Articles
| Open Access |
https://doi.org/10.5281/zenodo.19975272
THE PARADOX OF THE WHITE COAT WHY DOCTORS AND MEDICAL STUDENTS SMOKE
Dr. Aman Khandelwal , Assistant Teacher, Samarkand State Medical University Shahin Apsara , Medical Student , Samarkand State Medical University , Uzbekistan Shaikh Aftab , Medical Student , Samarkand State Medical University , Uzbekistan Suhel , Medical Student , Samarkand State Medical University , UzbekistanAbstract
There is perhaps no more striking contradiction in modern healthcare than the image of a physician in a white coat, stethoscope draped around the neck, stepping outside the hospital to light a cigarette. These are individuals who have devoted years of rigorous study to understanding human physiology, pathology, and the mechanisms of disease. They counsel patients daily on the dangers of tobacco, recounting the well-established links between smoking and lung cancer, cardiovascular disease, chronic obstructive pulmonary disease, and premature mortality. Yet, a substantial proportion of these same healthcare providers continue to smoke.

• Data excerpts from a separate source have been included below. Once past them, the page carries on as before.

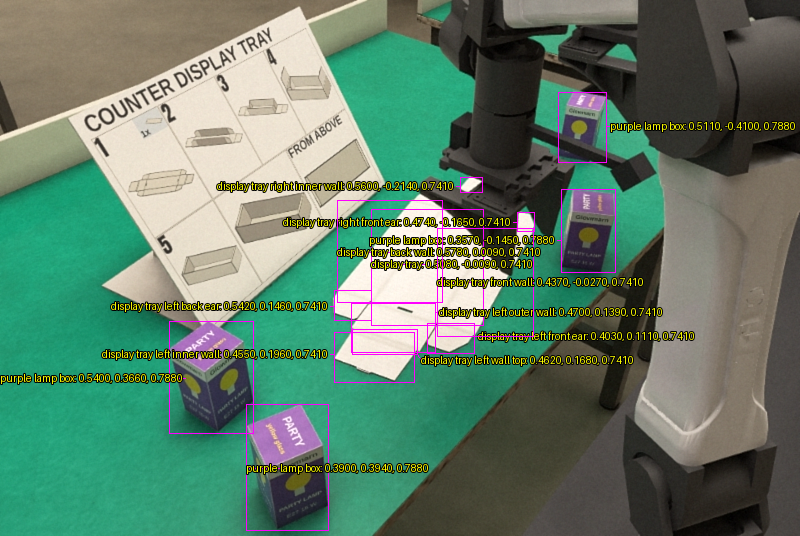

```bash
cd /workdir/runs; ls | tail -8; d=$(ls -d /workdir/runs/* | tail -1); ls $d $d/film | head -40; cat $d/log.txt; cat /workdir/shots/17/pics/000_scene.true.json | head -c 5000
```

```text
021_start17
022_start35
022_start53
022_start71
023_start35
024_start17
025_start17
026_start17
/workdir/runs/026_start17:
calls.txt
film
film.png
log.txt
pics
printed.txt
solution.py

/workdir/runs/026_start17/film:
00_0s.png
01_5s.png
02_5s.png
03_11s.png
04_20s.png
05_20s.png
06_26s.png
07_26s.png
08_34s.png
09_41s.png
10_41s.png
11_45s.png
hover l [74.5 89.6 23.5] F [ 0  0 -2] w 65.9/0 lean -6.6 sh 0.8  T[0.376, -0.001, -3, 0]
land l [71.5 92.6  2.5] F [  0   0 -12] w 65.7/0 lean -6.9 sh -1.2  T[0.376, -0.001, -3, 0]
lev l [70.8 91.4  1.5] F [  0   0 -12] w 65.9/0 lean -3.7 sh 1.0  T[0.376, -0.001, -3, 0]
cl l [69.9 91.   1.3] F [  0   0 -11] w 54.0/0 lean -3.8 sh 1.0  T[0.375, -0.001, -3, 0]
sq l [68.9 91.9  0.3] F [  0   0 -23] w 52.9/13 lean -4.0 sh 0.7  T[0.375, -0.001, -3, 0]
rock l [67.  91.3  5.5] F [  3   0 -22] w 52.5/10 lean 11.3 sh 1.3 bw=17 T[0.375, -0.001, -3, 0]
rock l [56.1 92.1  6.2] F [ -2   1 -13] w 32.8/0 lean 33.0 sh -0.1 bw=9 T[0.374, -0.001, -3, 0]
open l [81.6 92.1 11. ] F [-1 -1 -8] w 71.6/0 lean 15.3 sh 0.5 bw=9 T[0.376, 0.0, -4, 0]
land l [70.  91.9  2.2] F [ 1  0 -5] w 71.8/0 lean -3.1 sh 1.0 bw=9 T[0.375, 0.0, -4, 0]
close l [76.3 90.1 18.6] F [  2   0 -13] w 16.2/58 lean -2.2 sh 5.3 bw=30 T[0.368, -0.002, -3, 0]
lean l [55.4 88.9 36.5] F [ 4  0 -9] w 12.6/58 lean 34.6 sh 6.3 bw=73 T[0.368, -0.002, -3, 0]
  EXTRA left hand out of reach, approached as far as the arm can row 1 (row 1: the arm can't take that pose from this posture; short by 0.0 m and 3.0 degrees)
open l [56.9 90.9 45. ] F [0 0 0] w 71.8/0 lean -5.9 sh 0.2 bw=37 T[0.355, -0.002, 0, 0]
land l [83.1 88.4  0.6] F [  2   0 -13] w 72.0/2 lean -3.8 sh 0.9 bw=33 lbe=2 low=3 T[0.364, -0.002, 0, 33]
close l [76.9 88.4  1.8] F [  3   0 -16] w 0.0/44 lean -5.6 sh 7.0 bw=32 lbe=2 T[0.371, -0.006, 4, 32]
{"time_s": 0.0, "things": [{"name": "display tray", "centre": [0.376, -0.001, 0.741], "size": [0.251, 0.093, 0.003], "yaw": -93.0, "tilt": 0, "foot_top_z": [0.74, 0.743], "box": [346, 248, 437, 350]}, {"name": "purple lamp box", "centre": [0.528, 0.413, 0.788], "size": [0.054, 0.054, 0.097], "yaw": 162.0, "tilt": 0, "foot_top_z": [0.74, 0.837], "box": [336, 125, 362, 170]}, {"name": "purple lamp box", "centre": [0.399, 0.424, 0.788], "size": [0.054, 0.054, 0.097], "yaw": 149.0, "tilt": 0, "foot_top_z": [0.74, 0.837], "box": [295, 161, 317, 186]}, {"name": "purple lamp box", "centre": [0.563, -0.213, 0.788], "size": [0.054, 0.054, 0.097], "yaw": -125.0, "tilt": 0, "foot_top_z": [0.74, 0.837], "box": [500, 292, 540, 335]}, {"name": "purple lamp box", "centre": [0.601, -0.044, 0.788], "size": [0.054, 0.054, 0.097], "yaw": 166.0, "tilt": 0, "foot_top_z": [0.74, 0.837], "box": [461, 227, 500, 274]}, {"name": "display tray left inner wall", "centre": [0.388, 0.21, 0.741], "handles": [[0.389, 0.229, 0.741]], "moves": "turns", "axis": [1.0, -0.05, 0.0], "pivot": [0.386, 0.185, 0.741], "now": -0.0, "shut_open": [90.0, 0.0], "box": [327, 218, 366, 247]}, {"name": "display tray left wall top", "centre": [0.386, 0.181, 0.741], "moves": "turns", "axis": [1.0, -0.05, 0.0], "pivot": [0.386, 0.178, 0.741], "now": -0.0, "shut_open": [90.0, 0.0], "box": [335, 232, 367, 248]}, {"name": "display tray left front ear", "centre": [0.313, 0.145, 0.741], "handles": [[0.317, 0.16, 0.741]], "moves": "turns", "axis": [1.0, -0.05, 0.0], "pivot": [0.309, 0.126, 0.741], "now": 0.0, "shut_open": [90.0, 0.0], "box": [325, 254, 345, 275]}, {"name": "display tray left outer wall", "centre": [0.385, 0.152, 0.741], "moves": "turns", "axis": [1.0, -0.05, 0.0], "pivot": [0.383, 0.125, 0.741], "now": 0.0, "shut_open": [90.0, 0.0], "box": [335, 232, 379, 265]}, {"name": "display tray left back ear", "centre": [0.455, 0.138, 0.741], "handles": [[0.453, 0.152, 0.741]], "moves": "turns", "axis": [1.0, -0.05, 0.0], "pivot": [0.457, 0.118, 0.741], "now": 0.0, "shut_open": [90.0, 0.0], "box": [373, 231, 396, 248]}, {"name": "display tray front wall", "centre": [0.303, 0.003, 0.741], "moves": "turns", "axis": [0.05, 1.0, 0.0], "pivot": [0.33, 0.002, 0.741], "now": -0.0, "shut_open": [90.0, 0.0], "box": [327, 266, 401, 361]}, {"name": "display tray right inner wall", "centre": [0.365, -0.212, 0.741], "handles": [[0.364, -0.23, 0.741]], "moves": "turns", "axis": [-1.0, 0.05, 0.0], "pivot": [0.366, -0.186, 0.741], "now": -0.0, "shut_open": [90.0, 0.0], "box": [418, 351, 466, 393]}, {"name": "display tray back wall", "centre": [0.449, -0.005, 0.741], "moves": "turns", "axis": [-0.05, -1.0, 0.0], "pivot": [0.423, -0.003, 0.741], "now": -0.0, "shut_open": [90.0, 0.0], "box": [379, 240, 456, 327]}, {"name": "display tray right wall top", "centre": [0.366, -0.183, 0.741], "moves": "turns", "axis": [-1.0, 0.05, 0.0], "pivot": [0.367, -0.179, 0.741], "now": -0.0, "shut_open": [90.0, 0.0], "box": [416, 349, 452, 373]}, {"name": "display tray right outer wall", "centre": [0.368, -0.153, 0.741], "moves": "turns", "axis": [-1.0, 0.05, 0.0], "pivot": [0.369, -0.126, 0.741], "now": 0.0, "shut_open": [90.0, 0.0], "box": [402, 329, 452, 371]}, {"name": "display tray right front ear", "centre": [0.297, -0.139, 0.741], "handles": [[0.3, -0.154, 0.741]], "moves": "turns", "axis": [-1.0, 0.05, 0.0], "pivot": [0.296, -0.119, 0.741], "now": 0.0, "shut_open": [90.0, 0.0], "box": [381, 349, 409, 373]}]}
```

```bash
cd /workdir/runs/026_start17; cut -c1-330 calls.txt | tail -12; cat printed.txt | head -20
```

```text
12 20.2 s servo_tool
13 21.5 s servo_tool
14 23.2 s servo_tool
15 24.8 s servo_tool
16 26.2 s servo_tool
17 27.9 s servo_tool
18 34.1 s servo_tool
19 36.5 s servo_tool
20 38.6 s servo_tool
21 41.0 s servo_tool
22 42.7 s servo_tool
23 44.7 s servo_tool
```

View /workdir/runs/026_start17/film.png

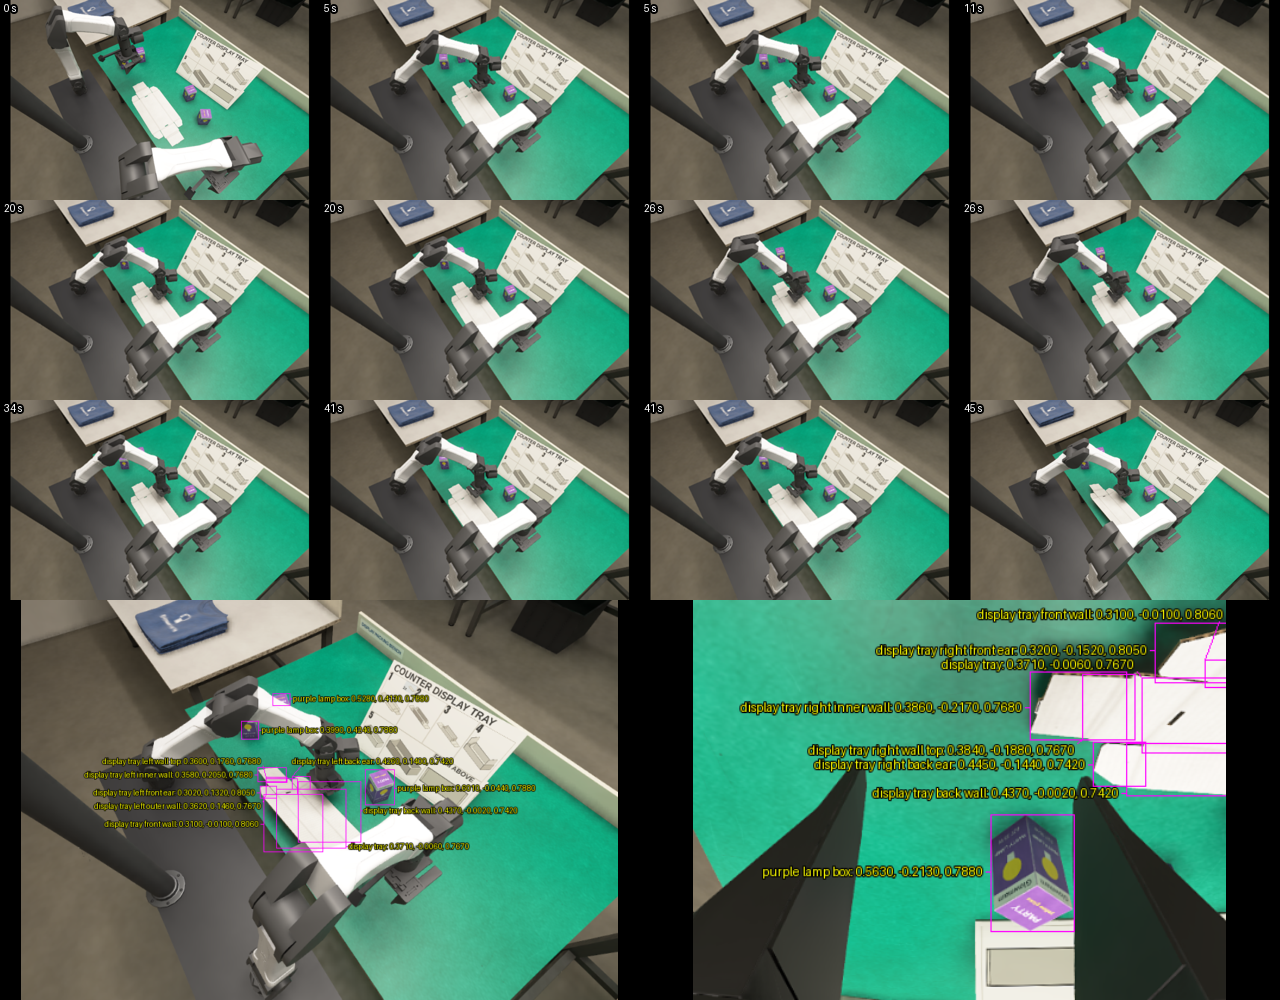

The phenomenon is not limited to practicing physicians. Medical students, those still in the formative stages of their professional identity, also exhibit smoking rates that rival or even exceed those of the general population in certain regions. This narrative review explores the multifaceted reasons behind this paradoxical behavior, examining the prevalence of tobacco use among doctors and medical students worldwide, the psychological and social forces that drive initiation and maintenance of smoking in these populations, the unique occupational stressors that contribute to tobacco dependence, and the broader implications for public health and medical education.
Keywords
Physician smoking; medical student tobacco use; healthcare professional substance use; smoking prevalence among doctors; occupational stress and smoking; knowledge-behavior gap; tobacco cessation in medical education; burnout and coping mechanisms; physician health behaviors; tobacco control policies.
References
Smith, D. R., & Leggat, P. A. An international review of tobacco smoking among medical students. Journal of Postgraduate Medicine, 2007. (Classic global review)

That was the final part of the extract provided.